The legislature, by chap. 65 of annotated code (1892), has authorized foreign insuraxice companies to take risks and transact business of insurance within this state upon certain conditions prescribed in said chapter, one of which conditions is that such insurance company shall have an agent within this state upon whom service of process on behalf of said company may be had, § 2323; and in default thereof that the person who solicits insurance for a company, or takes or transmits an application for insurance, etc., * * * shall be held to be the agent of the company for which the act is done or the risk is taken, as to all the duties and liabilities imposed by law, § 2327. When the appellee company issued the policy here sued on, it had an agent, J. K. Moore, through whom it issued this policy in compliance with the law of the state upon the subject. When this suit was brought, Moore had been discharged by the company, and it had no agent at all in this state, and upon the trial claims that service of process upon Moore was ineffectual for any purpose. The contention of the appellee *35is not to be supported. Having come into the state under conditions prescribed by law and issued the policy sued on by its agent, Moore, it cannot withdraw the agency of Moore and leave itself without any agent in this regard. To do so would Be a fraud upon appellant, and fraud is never tolerated. The appellee’s agent, Moore, issued and delivered the policy sued on, and by the express provision of § 2327 he is to be held the agent of the company for all the duties imposed by law — one of which is to be served with process in a suit relating to such policy.
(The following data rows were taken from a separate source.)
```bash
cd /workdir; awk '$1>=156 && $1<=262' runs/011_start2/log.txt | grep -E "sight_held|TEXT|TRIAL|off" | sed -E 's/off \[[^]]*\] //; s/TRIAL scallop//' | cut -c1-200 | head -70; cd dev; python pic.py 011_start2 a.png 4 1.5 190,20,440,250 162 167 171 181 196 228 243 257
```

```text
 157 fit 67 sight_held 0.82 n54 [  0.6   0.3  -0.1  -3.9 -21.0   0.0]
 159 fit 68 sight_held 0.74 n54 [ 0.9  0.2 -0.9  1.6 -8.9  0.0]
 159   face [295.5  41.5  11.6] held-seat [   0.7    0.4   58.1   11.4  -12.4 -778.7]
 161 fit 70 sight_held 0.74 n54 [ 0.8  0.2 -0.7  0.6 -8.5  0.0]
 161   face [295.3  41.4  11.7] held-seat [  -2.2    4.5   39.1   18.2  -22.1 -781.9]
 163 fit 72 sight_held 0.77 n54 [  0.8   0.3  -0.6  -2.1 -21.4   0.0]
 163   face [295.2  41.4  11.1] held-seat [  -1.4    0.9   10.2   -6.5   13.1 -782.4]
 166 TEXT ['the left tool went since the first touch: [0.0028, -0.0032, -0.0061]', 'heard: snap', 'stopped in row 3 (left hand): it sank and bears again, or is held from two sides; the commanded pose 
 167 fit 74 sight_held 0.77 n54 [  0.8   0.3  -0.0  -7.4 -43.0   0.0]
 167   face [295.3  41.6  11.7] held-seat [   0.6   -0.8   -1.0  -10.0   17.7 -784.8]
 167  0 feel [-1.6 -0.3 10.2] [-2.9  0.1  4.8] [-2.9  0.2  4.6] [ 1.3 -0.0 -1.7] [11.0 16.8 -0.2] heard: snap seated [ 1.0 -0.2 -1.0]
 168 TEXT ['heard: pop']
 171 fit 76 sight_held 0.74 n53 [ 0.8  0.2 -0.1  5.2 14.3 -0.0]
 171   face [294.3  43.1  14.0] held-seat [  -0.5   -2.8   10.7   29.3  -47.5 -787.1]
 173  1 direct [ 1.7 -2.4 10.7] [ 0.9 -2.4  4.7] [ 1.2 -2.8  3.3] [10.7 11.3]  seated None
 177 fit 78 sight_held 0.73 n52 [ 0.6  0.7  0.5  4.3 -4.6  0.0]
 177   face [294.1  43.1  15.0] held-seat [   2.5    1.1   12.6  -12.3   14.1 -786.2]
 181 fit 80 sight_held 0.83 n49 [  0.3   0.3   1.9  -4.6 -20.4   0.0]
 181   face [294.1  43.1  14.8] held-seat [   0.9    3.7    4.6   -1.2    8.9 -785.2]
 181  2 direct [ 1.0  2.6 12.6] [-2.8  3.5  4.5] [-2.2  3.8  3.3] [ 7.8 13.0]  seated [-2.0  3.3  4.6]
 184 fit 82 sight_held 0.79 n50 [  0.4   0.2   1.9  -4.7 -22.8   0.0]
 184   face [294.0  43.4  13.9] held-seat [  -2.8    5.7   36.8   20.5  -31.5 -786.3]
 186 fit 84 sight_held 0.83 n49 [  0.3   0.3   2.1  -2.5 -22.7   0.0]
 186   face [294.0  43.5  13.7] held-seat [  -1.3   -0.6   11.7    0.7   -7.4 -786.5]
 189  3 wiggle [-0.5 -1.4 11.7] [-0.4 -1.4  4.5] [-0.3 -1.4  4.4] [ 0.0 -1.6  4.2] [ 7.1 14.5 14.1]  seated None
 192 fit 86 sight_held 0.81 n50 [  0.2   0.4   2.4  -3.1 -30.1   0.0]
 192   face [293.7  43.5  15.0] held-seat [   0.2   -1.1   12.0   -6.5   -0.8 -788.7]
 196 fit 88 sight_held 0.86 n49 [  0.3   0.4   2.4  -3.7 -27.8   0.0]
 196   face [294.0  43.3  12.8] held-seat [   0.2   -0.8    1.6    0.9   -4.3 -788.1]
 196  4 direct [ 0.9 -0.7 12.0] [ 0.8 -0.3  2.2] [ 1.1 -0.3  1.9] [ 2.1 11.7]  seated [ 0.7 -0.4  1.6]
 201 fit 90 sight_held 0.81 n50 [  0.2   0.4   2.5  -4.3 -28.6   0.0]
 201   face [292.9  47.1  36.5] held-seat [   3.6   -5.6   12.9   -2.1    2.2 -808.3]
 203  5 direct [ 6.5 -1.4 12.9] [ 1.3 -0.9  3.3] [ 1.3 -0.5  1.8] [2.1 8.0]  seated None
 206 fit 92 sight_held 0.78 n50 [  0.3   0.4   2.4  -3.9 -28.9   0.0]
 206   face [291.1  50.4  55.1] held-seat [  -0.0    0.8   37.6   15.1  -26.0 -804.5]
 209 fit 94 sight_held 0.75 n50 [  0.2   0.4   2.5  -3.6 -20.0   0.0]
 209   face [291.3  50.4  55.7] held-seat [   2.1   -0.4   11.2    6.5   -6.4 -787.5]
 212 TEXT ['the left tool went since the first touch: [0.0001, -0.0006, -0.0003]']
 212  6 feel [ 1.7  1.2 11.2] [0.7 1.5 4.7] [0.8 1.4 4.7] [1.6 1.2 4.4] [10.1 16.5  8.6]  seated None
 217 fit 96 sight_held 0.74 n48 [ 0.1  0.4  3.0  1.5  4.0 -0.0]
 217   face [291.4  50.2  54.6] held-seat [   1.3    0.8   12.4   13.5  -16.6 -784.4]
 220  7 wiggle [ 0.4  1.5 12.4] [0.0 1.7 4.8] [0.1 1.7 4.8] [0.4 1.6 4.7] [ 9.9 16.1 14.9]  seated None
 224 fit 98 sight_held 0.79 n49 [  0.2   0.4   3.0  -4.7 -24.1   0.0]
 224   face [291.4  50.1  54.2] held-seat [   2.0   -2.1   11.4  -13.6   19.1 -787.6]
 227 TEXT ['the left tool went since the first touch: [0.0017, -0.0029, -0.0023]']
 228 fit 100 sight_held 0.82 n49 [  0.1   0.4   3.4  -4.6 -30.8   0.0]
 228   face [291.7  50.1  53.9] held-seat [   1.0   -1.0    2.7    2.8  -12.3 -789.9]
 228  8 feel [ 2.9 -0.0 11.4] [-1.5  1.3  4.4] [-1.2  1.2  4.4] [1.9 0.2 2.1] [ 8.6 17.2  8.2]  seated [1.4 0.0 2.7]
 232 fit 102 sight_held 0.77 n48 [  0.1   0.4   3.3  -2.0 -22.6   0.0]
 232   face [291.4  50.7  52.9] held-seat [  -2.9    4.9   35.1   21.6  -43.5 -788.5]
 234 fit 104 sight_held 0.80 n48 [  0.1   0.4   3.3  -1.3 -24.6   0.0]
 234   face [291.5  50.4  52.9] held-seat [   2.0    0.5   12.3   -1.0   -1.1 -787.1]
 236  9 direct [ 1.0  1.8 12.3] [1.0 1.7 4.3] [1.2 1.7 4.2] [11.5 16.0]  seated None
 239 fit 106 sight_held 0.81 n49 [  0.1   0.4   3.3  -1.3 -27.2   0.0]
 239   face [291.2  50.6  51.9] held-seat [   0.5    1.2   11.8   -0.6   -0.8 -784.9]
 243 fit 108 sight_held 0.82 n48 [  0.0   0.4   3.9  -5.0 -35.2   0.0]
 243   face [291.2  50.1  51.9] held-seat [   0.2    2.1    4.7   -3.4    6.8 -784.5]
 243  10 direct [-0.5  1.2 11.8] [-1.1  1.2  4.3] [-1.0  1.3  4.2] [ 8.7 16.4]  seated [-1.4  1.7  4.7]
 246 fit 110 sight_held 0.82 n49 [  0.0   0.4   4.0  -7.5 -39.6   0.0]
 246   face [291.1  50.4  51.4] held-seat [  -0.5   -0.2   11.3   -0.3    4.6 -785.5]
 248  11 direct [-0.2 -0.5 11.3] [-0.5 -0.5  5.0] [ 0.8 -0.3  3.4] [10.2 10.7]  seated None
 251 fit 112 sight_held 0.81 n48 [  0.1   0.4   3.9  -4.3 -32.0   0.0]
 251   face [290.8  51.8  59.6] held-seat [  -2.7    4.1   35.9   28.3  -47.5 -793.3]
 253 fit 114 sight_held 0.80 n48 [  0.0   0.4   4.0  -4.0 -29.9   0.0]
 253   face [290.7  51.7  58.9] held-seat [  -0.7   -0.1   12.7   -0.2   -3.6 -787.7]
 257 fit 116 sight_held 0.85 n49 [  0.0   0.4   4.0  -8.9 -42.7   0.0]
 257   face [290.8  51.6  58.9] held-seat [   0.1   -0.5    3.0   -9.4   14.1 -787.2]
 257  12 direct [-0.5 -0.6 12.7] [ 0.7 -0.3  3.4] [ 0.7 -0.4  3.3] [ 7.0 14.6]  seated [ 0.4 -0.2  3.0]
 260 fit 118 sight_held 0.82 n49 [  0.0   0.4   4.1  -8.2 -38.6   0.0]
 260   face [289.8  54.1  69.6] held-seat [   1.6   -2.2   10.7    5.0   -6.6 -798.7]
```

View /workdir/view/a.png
The appellee could not withdraw his agency so far as to receive service for the company, and its effort in that direction is a nullity. Sadler v. Mobile Ins. Co., 60 Miss., 391.
It results that the service of process upon <T. K. Moore, the agent of appellee, who issued the policy in this case was a proper service upon the company itself, wherefore the judgment is reversed and the ease remanded.

Reversed and remanded.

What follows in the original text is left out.